Wolff's growing corpus of movie soundtracks includes Dark Angel and The Tic Code (2000), a feature for actor-dancer Gregory Hines, that was semi-autobiographical in its depiction of the Tourette's Syndrome with which Wolff copes. His five-and-a-half year stint as musical director of the Arsenio Hall Show heightened his visibility and gave him the occasion to meet his wife, actress and writer/director Polly Draper. He is producer, and Draper writer-director of the smash hit Nickelodeon cable TV series The Naked Brothers Band, starring their sons Nat, 12, and Alex, nine (Wolff appears regularly as the boys' "hapless, accordion-playing dad"), and he produced his first music video for 2006's Love and Destruction's plaintive "Underwater," shooting on location in post-Hurricane Katrina New Orleans.

Described as a "Renaissance Man" by Miami New Times, Wolff won praise for his surprising CD Love and Destruction, his first to feature vocals on all songs. Add to that his virtuoso piano playing, his amalgam of rock-jazz and his World music-inspired live performances, and you have the makings of a multi-faceted artist, unafraid of labels and boundaries.
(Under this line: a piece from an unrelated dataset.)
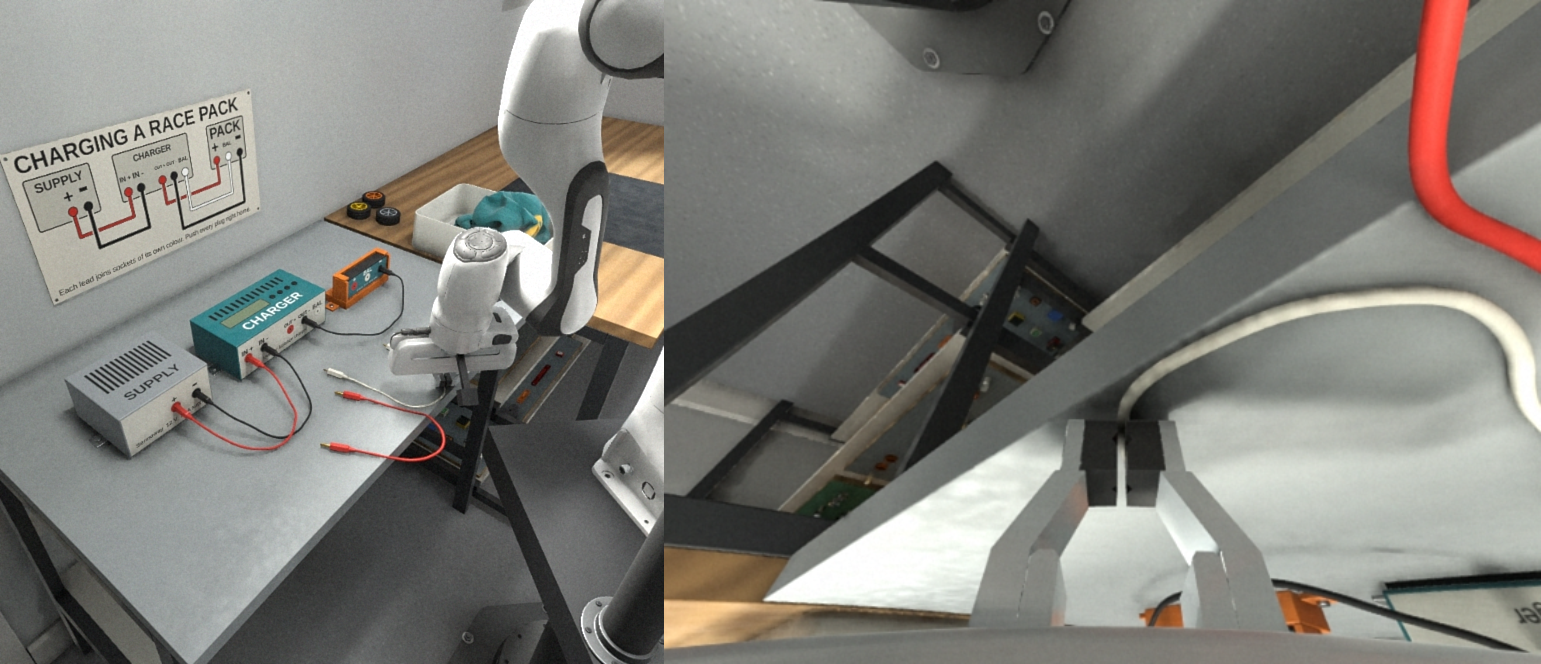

In fact, The New York Times praised Wolff as "A pianist and vocalist with a style both global and contemporary." "It's not a sudden departure," Wolff says of his video efforts, as well as his affectively husky and hushed singing on Love and Destruction. "I'm making developmental steps. I've had some interesting years doing a lot of different things, and that was where I arrived." Wolff's late night, blue light singing on the CD brought new cool to an inspired selection of rock/pop classics as well as his own tunes about the well-lived life, now. JazzTimes Magazine raved that Michael Wolff is "one of the most innovative and dynamic pianists of his generation." "Wolff proves himself an exceptionally astute vocal stylist. His sound, a rock-jazz hybrid that exists somewhere in the vast expanse between Donald Fagen and Mark Murphy, is at once as distinctly powerful and as cunningly seductive as his playing." At radio, Wolff generated airplay on Acoustic Café and other key outlets. Starbucks put four tracks in rotation, in 5000 locations nationwide.